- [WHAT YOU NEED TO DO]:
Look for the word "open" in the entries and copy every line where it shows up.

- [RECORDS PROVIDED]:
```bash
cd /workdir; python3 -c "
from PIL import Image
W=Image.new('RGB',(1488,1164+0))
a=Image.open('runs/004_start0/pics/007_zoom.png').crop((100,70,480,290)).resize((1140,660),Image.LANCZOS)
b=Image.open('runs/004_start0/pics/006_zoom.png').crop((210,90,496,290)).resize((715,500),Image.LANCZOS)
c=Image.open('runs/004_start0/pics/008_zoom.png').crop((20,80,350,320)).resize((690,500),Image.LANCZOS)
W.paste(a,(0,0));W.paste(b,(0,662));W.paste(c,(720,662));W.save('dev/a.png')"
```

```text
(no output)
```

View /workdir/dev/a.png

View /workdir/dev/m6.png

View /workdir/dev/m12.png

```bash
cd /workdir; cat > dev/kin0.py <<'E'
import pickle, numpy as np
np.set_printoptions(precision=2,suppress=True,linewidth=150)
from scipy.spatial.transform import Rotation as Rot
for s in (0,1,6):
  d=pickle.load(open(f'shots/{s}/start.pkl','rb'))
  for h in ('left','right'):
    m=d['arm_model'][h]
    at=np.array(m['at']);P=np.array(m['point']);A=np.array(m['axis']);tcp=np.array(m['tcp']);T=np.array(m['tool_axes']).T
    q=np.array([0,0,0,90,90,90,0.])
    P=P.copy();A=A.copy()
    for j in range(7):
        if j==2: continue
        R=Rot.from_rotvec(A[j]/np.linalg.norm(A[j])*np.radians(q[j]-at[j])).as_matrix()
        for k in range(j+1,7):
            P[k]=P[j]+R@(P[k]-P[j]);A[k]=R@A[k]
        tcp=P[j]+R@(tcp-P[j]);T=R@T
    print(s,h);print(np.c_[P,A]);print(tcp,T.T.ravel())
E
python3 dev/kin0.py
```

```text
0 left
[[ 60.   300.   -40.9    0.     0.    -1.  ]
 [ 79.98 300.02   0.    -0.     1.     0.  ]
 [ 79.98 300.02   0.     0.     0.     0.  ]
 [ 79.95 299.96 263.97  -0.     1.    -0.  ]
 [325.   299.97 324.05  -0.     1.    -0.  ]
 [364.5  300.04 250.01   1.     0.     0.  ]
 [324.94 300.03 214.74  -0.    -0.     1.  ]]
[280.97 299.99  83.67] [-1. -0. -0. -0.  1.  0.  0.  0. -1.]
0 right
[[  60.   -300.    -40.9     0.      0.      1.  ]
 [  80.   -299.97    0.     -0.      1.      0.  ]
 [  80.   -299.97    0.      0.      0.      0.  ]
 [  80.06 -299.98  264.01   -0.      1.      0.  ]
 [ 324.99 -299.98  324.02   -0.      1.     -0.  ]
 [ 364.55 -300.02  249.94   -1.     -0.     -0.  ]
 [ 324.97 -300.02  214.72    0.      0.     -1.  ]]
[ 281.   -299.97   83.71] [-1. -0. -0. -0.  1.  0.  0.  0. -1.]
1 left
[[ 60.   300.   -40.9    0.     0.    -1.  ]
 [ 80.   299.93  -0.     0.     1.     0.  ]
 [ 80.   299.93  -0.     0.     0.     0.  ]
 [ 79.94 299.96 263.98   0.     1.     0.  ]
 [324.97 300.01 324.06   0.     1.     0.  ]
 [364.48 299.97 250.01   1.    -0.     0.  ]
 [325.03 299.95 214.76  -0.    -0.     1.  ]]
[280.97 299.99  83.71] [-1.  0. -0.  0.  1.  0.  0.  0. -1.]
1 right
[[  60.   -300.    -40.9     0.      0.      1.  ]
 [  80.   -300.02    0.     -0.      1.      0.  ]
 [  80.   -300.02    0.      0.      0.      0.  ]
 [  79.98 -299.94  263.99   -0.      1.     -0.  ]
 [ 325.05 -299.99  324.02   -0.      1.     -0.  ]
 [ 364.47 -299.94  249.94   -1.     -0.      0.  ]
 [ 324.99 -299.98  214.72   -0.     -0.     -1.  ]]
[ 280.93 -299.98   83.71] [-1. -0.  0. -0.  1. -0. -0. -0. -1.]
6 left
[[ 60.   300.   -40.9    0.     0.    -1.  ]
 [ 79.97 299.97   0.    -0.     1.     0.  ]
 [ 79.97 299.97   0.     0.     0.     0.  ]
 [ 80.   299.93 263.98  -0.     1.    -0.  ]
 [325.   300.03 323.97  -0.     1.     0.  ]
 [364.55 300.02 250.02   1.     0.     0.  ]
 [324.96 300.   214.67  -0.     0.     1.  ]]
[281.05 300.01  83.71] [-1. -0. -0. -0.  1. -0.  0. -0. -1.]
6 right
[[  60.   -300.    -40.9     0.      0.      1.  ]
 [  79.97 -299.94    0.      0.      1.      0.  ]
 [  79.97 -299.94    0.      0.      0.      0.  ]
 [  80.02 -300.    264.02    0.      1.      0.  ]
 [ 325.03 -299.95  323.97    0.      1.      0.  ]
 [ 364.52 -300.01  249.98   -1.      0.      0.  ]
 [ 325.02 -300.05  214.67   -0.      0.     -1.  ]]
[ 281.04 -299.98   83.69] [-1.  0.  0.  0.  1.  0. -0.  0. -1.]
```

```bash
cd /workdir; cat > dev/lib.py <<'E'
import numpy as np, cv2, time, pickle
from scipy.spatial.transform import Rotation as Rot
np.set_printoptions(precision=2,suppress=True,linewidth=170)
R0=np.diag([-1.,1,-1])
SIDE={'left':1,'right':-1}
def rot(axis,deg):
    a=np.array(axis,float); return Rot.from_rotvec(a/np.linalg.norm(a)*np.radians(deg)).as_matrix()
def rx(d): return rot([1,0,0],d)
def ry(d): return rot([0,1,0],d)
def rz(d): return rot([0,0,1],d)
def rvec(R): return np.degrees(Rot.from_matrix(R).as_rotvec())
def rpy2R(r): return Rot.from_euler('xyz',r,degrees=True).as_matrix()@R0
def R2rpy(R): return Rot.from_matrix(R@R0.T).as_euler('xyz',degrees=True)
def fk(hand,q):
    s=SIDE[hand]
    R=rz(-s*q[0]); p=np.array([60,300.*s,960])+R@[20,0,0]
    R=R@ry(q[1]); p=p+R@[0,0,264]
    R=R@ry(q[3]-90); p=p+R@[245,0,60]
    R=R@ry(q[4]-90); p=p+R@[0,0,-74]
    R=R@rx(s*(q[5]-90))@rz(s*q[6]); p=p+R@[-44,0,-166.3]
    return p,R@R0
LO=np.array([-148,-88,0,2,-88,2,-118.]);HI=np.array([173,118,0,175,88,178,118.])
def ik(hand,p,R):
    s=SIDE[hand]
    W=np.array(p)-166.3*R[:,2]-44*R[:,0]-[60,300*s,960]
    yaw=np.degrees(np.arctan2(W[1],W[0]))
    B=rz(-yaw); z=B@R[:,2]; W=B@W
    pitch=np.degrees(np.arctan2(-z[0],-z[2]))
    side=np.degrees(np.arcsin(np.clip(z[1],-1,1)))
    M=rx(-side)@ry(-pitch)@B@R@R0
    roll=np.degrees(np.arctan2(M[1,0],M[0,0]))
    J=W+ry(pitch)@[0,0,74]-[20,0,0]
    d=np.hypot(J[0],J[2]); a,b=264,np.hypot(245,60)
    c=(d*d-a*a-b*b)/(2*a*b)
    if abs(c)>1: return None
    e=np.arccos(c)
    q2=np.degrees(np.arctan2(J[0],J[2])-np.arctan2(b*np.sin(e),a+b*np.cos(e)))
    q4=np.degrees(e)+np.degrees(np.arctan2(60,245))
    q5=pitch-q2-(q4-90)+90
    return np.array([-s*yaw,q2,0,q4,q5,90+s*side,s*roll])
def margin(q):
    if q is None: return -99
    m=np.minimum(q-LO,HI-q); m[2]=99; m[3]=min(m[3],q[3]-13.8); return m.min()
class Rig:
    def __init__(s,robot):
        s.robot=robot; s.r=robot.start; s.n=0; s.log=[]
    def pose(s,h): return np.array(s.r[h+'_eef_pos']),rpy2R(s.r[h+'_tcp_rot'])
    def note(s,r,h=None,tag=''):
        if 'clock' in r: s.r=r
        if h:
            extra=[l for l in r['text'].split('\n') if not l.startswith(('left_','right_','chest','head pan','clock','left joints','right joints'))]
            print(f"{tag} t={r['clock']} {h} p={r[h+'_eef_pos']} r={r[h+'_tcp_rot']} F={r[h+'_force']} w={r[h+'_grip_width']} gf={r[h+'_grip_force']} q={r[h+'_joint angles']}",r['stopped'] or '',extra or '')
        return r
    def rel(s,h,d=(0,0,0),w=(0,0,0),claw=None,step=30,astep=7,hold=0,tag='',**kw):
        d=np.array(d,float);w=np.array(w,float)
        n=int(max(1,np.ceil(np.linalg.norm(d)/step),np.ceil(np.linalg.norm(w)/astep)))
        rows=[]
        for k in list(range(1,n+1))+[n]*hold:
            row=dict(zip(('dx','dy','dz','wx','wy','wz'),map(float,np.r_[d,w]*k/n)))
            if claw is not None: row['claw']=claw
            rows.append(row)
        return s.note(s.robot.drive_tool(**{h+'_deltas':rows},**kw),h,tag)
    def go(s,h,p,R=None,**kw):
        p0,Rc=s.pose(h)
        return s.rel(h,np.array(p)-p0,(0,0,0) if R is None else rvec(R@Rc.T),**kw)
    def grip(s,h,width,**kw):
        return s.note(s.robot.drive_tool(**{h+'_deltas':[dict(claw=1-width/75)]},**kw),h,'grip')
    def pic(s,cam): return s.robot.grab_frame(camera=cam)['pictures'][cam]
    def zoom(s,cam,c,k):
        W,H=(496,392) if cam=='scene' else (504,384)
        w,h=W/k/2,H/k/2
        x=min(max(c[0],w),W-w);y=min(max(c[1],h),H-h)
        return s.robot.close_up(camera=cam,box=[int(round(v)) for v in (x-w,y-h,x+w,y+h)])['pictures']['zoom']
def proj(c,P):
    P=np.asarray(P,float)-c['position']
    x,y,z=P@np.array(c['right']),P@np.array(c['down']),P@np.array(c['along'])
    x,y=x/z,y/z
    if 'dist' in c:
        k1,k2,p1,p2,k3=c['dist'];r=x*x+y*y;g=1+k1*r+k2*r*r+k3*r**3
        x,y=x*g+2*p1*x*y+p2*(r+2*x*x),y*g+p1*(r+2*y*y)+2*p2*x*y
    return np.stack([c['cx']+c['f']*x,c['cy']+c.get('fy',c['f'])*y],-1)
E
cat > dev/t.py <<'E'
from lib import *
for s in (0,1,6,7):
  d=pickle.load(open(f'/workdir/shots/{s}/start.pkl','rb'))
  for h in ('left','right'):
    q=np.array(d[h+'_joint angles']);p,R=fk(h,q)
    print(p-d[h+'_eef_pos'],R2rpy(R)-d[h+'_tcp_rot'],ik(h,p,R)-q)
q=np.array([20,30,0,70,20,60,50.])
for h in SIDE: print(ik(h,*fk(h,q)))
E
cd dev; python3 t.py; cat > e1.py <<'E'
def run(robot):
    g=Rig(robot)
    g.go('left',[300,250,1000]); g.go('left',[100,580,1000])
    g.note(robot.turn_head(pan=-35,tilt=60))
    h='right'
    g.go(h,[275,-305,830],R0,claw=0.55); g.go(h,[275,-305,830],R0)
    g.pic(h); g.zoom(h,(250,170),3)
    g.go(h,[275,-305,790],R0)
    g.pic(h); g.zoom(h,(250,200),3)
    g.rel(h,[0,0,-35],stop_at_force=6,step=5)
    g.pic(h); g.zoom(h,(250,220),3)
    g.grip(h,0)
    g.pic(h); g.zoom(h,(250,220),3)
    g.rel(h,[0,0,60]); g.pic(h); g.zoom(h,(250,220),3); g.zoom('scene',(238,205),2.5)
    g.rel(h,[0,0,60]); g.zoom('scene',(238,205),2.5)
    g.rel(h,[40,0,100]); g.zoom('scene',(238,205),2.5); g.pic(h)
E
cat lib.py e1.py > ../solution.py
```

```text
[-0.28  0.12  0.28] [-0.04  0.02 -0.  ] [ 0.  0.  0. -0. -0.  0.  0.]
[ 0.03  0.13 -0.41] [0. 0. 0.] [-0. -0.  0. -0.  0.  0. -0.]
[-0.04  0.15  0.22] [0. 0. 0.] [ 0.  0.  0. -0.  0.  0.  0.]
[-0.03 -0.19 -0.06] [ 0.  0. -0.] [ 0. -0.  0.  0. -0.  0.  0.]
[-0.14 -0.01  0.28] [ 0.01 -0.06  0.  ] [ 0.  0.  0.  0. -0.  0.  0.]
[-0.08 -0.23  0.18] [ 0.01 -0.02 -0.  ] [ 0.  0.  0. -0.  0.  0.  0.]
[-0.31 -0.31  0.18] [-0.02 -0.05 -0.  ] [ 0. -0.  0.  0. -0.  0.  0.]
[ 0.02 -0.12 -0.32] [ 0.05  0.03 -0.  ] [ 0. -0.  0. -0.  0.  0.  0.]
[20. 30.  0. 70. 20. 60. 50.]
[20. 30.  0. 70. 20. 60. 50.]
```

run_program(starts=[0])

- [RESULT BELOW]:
a=Image.open('runs/004_start0/pics/007_zoom.png').crop((100,70,480,290)).resize((1140,660),Image.LANCZOS)
b=Image.open('runs/004_start0/pics/006_zoom.png').crop((210,90,496,290)).resize((715,500),Image.LANCZOS)
c=Image.open('runs/004_start0/pics/008_zoom.png').crop((20,80,350,320)).resize((690,500),Image.LANCZOS)
  d=pickle.load(open(f'shots/{s}/start.pkl','rb'))
  d=pickle.load(open(f'/workdir/shots/{s}/start.pkl','rb'))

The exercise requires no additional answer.